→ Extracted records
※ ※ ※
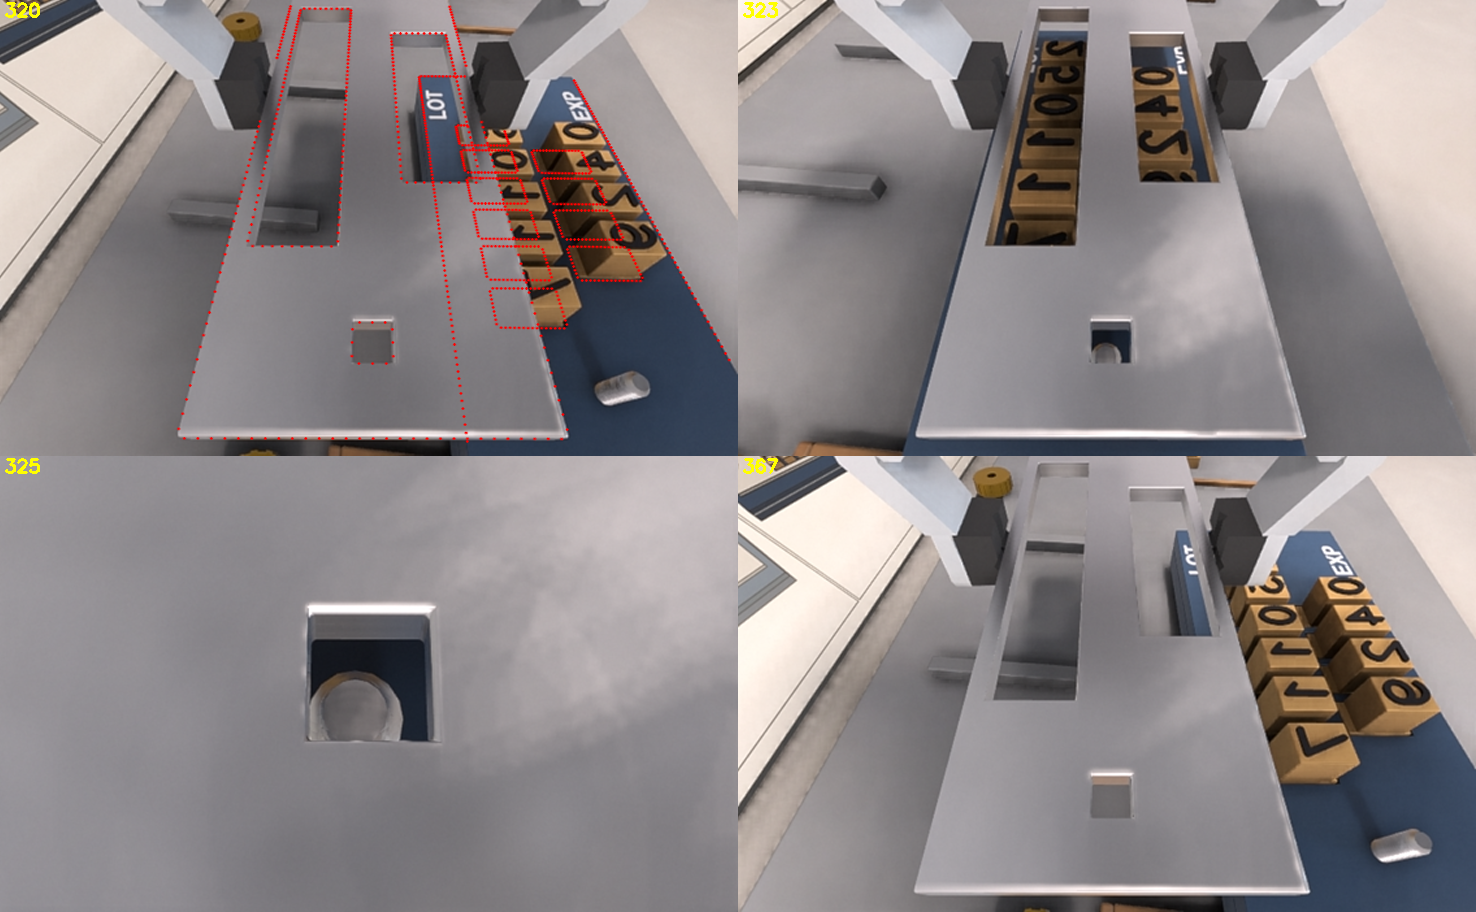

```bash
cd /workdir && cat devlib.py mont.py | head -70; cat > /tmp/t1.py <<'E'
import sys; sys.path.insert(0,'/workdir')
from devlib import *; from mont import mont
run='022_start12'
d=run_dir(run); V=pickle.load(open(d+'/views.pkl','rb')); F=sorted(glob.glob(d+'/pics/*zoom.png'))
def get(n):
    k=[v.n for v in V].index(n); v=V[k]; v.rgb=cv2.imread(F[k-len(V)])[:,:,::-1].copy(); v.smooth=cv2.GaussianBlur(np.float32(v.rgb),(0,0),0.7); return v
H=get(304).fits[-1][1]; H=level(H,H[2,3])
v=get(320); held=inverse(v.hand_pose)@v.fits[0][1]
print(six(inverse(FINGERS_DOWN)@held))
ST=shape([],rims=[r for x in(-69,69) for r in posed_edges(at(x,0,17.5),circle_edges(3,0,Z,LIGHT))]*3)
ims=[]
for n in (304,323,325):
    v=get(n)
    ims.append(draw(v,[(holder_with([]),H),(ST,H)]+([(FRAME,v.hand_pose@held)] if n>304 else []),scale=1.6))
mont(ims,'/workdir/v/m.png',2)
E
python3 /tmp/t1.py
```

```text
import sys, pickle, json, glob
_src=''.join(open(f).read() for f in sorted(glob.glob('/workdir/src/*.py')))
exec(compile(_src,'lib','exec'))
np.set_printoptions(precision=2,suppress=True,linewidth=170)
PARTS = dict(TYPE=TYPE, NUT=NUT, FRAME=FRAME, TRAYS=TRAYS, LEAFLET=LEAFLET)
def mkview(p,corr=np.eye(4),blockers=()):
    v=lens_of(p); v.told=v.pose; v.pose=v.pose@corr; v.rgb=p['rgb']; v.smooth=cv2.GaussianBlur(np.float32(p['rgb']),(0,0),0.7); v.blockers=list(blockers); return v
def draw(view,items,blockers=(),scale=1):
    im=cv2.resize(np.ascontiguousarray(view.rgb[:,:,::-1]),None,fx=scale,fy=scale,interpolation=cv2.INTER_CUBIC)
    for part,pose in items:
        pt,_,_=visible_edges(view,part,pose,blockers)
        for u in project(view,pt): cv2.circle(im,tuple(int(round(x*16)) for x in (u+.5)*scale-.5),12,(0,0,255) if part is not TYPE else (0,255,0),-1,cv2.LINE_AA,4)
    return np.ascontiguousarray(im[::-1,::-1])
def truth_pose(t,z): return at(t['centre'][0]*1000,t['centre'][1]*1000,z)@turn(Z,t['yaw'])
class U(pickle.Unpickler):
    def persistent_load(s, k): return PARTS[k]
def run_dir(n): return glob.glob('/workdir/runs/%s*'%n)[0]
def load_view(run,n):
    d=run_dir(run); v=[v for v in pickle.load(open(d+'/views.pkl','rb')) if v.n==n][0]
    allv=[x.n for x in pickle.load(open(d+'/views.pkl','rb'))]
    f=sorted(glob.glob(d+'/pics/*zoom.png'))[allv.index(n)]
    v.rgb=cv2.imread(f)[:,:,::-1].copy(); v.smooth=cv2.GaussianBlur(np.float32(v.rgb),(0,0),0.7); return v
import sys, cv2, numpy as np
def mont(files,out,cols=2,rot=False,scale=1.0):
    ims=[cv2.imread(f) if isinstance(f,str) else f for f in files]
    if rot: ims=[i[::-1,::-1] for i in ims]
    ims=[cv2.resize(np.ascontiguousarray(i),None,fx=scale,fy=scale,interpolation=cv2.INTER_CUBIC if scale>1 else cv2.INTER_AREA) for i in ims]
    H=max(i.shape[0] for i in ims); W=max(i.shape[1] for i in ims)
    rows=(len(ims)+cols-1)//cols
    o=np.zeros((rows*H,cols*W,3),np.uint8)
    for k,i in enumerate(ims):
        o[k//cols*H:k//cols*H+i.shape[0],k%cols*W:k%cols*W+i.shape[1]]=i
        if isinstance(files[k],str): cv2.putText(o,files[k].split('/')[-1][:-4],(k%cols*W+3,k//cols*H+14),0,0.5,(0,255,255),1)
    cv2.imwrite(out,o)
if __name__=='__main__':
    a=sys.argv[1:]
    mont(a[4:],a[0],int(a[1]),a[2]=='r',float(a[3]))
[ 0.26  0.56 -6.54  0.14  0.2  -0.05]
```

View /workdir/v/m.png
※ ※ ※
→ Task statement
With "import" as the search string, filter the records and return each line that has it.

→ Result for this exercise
import sys; sys.path.insert(0,'/workdir')
from devlib import *; from mont import mont
import sys, pickle, json, glob
import sys, cv2, numpy as np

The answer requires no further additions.